Newswise — What is a calorie? While most people think of calories in relation to food, calories are simply a unit of heat energy. In fact, measuring calories is essential to energy science because every chemical reaction involves energy. Some reactions give off heat, while others require an input of heat to occur. Measuring these heat changes can let scientists understand what is happening during chemical reactions.
Researchers at Pacific Northwest National Laboratory’s (PNNL’s) Energy Sciences Center (ESC) are studying heat changes to understand how chemical reactions progress over time and how energy changes affect reactions. They use specialized instruments called calorimeters, located within PNNL’s calorimetry lab.

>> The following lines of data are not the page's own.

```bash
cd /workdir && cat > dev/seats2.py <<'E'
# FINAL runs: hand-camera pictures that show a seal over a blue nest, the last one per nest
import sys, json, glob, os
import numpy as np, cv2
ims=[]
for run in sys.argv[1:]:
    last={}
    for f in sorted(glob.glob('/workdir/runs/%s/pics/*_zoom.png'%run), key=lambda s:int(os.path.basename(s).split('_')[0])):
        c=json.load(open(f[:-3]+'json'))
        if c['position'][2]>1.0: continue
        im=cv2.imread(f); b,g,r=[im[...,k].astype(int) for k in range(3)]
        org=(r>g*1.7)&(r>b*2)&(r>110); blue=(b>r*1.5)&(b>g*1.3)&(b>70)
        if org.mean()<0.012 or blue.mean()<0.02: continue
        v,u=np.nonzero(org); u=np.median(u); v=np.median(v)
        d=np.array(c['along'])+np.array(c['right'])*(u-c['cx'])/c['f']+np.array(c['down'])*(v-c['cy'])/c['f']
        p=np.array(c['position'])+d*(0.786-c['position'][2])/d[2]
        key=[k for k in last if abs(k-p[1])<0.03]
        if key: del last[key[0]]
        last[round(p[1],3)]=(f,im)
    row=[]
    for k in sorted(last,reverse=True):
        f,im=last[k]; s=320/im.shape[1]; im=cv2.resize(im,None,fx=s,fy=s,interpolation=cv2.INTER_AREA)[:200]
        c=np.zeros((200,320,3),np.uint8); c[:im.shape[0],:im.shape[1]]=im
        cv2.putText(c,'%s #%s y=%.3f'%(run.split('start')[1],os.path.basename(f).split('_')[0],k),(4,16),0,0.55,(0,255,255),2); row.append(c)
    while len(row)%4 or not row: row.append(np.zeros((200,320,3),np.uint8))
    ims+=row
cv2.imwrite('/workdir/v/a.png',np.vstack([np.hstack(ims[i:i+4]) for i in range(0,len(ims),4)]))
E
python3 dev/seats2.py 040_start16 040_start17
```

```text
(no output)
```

“Calorimetry lets us see into the heart of reactions,” said Tom Autrey, a Laboratory Fellow at PNNL. “There are not many techniques that can provide this information in a single measurement, allowing us to gain greater insight into the energy landscapes defining chemical transformations. This insight is critical to developing a rational design to control how reactions respond to changes in their environment.”
These concepts of heat exchange are central to two important fields at the core of the ESC: energy conversion and energy storage.
“Changes in energy are at the heart of many important problems,” said Autrey. “We need energy for all chemical conversions, including those that will help us close the carbon cycle or develop non-carbon-based fuels. The more we understand about the energies at play, the more effective our research. Calorimetry is central to our ability to study reaction energies.”
The ESC lab includes a special calorimeter known as “The Flipper,” which physically rotates to allow solids, liquids, and gases to effectively mix. Other instruments are suited to different combinations of solids, liquids, and gases, providing researchers with a full suite of tools.
Storing hydrogen in materials
Hydrogen is an exciting option for non-carbon fuels and the target of the Department of Energy’s “Hydrogen Shot,” announced in 2021. Realizing these hydrogen production goals will present an additional problem: how to manage all the hydrogen, which is extremely challenging to store and transport in its pure form.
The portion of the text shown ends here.